Addictive. I’ve always been a bit of an info-freak, newspaper fetishist, trend gnawer, whatever. But rss is a whole nother story. After, what’s it been, two years or so, my collection of feeds is heading toward some sort of tipping point where I’m provided constantly and instantaneously with everything that I have to read right now. And it takes a toll on the work…

…I mean, I guess it takes a toll. It should, right? I’ve already mentioned my complete inability to read Actual Books this summer. But I’ve written quite a lot, am relatively happy with what I”ve written, etc, etc…

Ok – the point: during my writing time, quite a bit of mental energy is spent holding the world (in the shape of these feeds) out. They have nothing to do with what I’m working on, and I’ve got this reflex developing that

A kind of banally deconstructive question: How is my current work shaped by what I spend so much effort excluding? And what would work that embraces rather than walls out distraction look like?

A few Benjamin cites to help out. On the one hand, from “The Work of Art” essay:

The painting invites the spectator to contemplation; before it the spectator can abandon himself to his associations. Before the movie frame he cannot do so. No sooner has his eye grasped a scene than it is already changed. It cannot be arrested. Duhamel, who detests the film and knows nothing of its significance, though something of its structure, notes this circumstance as follows: “I can no longer think what I want to think. My thoughts have been replaced by moving images.” (Georges Duhamel, *Scenes de la vie future*, Paris, 1930, p. 52.) The spectator’s process of association in view of these images is indeed interrupted by their constant, sudden change. This constitutes the shock effect of the film, which, like all shocks, should be cushioned by heightened presence of mind. By means of its technical structure, the film has taken the physical shock effect out of the wrappers in which Dadaism had, as it were, kept it inside the moral shock effect.
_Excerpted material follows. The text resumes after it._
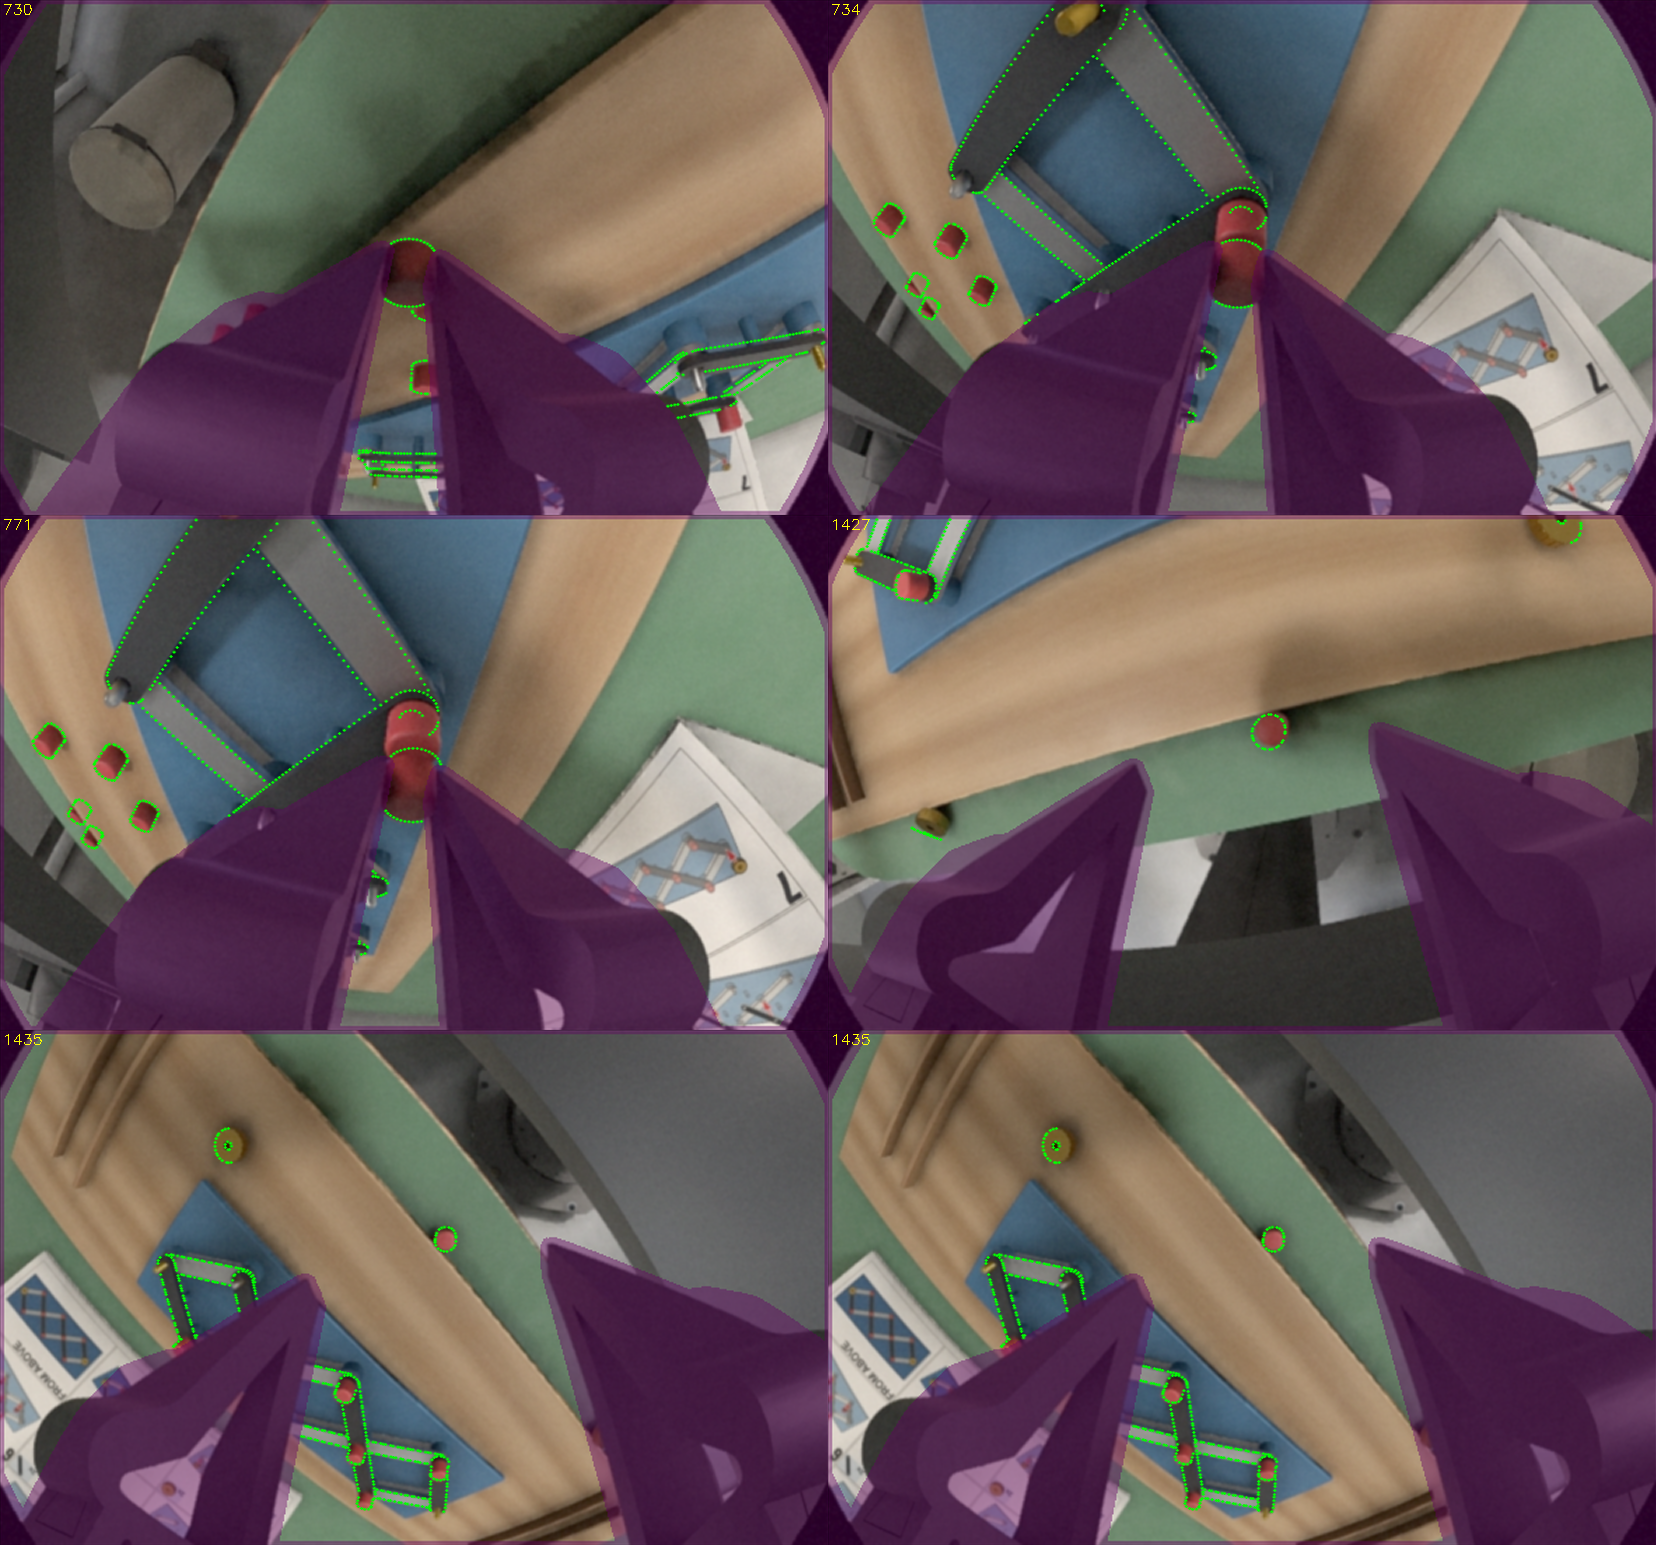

But on the other hand, from “The Storyteller”:

Every morning brings us news of the globe, and yet we are poor in noteworthy stories. This is because no event any longer comes to us without already being shot through with explanation. In other words, by now almost everything benefits information. Actually, it is half the art of storytelling to keep a story free from explanation as one reproduces it. Leskov is the master at this (compare pieces like “The Deception” and “The White Eagle”). The most extraordinary things, marvelous things, are related with the greatest accuracy, but the psychological connection of the events is not forced upon the reader. It is left up to him to interpret things the way he understands them, and thus the narrative achieves an amplitude that information lacks.

(BTW: do you see the funny turn here, so characteristic? We expect the news to be disjointed, not the story, right? But then it is the story that lacks the connective tissue that runs between events….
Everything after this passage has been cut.